The Pirates are desperately in need of offense to support an excellent young pitching staff. General manager Ben Cherington said yesterday that the front office has “more flexibility than they’ve had in [any] other offseasons” since he was hired going into the 2020 season. That might enable them to make multiple additions from the middle tiers of free agency.
Mark Feinsand of MLB.com reports that the Bucs could commit between $30-40MM to their 2026 payroll. That’s at the higher end of what they’ve spent in previous offseasons. They spent narrowly above $30MM in free agency going into the 2023 and ’24 campaigns. That dropped to roughly $20MM last winter. They haven’t signed a multi-year free agent contract in nearly a decade. Their $10.5MM signing of Aroldis Chapman over the 2023-24 offseason is the only eight-figure free agent deal of the Cherington era.
Pittsburgh offloaded the remaining four years and $36MM on the Ke’Bryan Hayes contract in their deadline trade with Cincinnati. Dealing David Bednar to the Yankees subtracted an arbitration salary that MLBTR contributor Matt Swartz projects at $9MM. The Bucs have $30.5MM committed to Mitch Keller and Bryan Reynolds next season. They’re likely to spend somewhere between $12-15MM on their arbitration class. They opened this past season with a player payroll around $88MM, so it makes sense that they could add something like $30-40MM. That’d put them a little shy of this past season’s level before accounting for $10-15MM in minimum salary players to round out the roster.
The bigger factor may be whether the Pirates more aggressively pursue free agents on multi-year deals. Cherington told MLBTR’s Darragh McDonald in August that the Bucs have made multi-year offers over the years, but none have been accepted. They haven’t signed a free agent who rejected a qualifying offer since Francisco Liriano in 2014.

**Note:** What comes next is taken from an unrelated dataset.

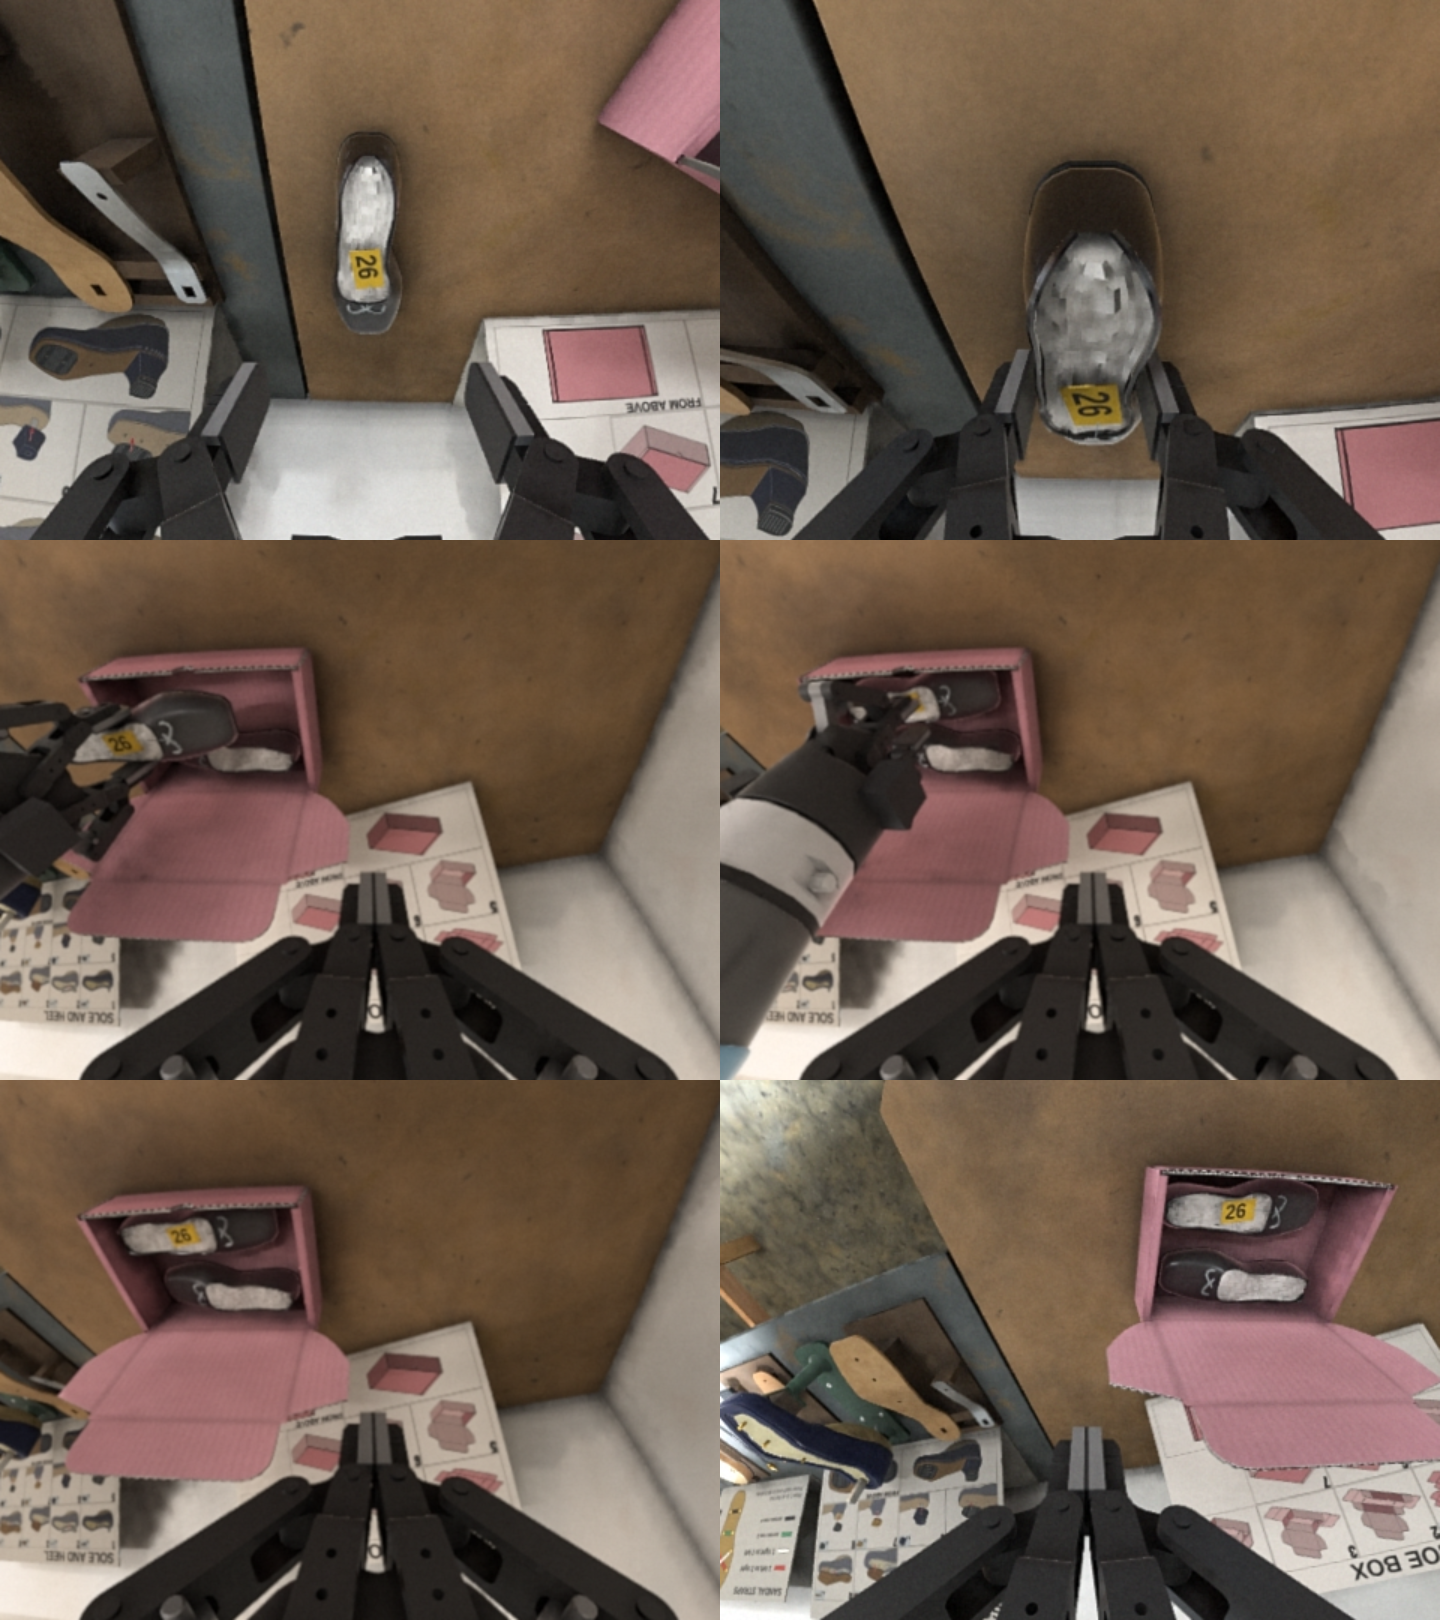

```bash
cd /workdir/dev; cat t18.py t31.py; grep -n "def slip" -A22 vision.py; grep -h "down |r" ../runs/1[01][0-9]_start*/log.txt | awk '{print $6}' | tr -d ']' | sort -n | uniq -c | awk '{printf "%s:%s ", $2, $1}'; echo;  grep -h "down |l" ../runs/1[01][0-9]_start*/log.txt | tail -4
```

It’d register as a surprise if they break that trend for Gleyber Torres or Trent Grisham, though they theoretically have the payroll space to accommodate a three- or four-year deal for one of those players if they wanted to focus most of their resources into one acquisition. Ha-Seong Kim, Luis Arraez, Ryan O’Hearn and Harrison Bader are borderline two- or three-year deal candidates — none of whom was tagged with the QO. Mike Yastrzemski, Cedric Mullins and Max Kepler could sign one-year deals that are towards the higher end of what Pittsburgh has spent in prior offseasons.
It’s also possible the Bucs leverage their starting pitching on the trade market. Dealing Keller would knock another $16.5MM off the books while probably bringing back a mid-tier hitter or two. They could swap Mike Burrows or Thomas Harrington for a similarly controllable bat who has shown some promise. Cherington and his group can look at virtually every position for offensive help. Spencer Horwitz is set for the lion’s share of playing time at first base. Oneil Cruz will be somewhere in the outfield, probably center, while Reynolds is locked into right field. There’s virtually nothing else set in stone, though top prospect Konnor Griffin certainly projects as the long-term answer at shortstop.